Starting April 24, the IRS is now sending paper checks. The IRS starting to issue those checks to taxpayers who have the lowest annual adjusted gross income as reported on their 2018 or 2019 tax return, whichever is more recent.
Here is the planned weekly schedule for the IRS to mail stimulus checks based on annual adjusted gross income, as first reported by The Washington Post. All dates represent the “week ending” (for example, the week ending April 24) and the IRS could change this schedule at any time.

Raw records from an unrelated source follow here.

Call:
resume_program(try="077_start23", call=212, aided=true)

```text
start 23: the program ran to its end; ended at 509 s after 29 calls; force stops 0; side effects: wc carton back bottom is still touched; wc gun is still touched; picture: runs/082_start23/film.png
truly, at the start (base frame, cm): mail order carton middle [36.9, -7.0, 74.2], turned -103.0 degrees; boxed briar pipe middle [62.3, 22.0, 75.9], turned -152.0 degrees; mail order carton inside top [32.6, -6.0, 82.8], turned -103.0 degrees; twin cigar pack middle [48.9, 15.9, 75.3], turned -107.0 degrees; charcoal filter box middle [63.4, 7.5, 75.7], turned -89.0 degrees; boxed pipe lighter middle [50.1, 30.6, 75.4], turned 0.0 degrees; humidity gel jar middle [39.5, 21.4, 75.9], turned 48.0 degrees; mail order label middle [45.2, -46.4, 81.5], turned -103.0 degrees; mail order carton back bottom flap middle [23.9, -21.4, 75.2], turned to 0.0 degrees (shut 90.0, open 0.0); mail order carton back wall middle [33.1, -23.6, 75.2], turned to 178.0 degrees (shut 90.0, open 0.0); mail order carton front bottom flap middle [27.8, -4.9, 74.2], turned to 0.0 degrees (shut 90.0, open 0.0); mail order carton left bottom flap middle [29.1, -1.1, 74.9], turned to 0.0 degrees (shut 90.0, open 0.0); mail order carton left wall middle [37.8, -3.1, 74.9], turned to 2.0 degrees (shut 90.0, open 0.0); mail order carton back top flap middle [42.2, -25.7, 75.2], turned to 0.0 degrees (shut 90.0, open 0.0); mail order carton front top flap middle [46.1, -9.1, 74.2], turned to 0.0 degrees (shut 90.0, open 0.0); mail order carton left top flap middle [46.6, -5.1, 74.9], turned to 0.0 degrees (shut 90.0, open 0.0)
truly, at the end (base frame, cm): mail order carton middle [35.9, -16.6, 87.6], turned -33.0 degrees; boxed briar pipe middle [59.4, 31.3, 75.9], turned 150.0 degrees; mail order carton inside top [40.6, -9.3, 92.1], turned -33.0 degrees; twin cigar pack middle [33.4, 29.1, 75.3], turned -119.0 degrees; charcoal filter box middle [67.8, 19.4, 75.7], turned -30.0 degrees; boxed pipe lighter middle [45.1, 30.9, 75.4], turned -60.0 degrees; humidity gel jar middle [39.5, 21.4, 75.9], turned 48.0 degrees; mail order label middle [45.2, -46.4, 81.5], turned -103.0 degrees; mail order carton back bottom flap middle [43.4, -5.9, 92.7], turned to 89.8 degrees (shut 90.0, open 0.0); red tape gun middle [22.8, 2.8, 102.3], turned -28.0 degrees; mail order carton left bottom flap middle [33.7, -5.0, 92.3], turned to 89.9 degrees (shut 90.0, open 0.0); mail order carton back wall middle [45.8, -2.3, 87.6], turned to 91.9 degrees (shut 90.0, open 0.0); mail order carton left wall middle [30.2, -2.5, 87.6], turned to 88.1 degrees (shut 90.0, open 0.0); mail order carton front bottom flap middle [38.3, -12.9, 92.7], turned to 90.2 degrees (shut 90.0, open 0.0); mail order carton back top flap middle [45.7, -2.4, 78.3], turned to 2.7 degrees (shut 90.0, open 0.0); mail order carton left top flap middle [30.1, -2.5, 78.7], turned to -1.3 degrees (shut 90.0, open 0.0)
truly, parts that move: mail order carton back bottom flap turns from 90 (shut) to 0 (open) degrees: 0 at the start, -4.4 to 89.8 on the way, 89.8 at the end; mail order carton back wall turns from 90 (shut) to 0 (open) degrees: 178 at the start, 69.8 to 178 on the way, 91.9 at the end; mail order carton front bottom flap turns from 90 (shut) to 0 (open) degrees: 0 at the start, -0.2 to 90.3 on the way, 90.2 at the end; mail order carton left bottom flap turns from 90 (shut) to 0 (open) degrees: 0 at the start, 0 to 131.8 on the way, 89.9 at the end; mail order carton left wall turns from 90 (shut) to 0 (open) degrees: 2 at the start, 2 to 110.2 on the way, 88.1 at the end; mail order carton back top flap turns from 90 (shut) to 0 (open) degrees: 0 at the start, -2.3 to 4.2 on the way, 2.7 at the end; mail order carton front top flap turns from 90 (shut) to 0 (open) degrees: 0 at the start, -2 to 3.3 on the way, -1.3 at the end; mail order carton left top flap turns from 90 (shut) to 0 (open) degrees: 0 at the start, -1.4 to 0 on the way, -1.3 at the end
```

- Less than $10,000: April 24
- $10,001 - $20,000: May 1
- $20,001 - $30,000: May 8
- $30,001 - $40,000: May 15
- $40,001 - $50,000: May 22
- $50,001 - $60,000: May 29
- $60,001 - $70,000: June 5
- $70,001 - $80,000: June 12
- $80,001 - $90,000: June 19
- $90,001 - $100,000: June 26
- $100,001 - $110,000: July 3
- $110,001 - $120,000: July 10
- $120,001 - $130,000: July 17
- $130,001- $140,000: July 24
- $140,001 - $150,000: July 31
- $150,001 - $160,000: August 7
- $160,001 - $170,000: August 14
- $170,001 - $180,000: August 21
- $180,001 - $190,000: August 28
- $190,001 - $198,000: September 4
- Remaining checks: September 11
Another question NBC 5 received, but can’t answer: “What happens if the amount they sent you is wrong?"
The IRS is supposed to send a letter within 15 days of the payment explaining a breakdown of the numbers and what to do if the payment is wrong.
“I really hope the letter of instruction that we’re supposedly going to get will have some clear and concise instructions for all of us taxpayers,” Elixman said.
For some, that letter from the IRS arrives within the next few weeks, depending on when they received their payment.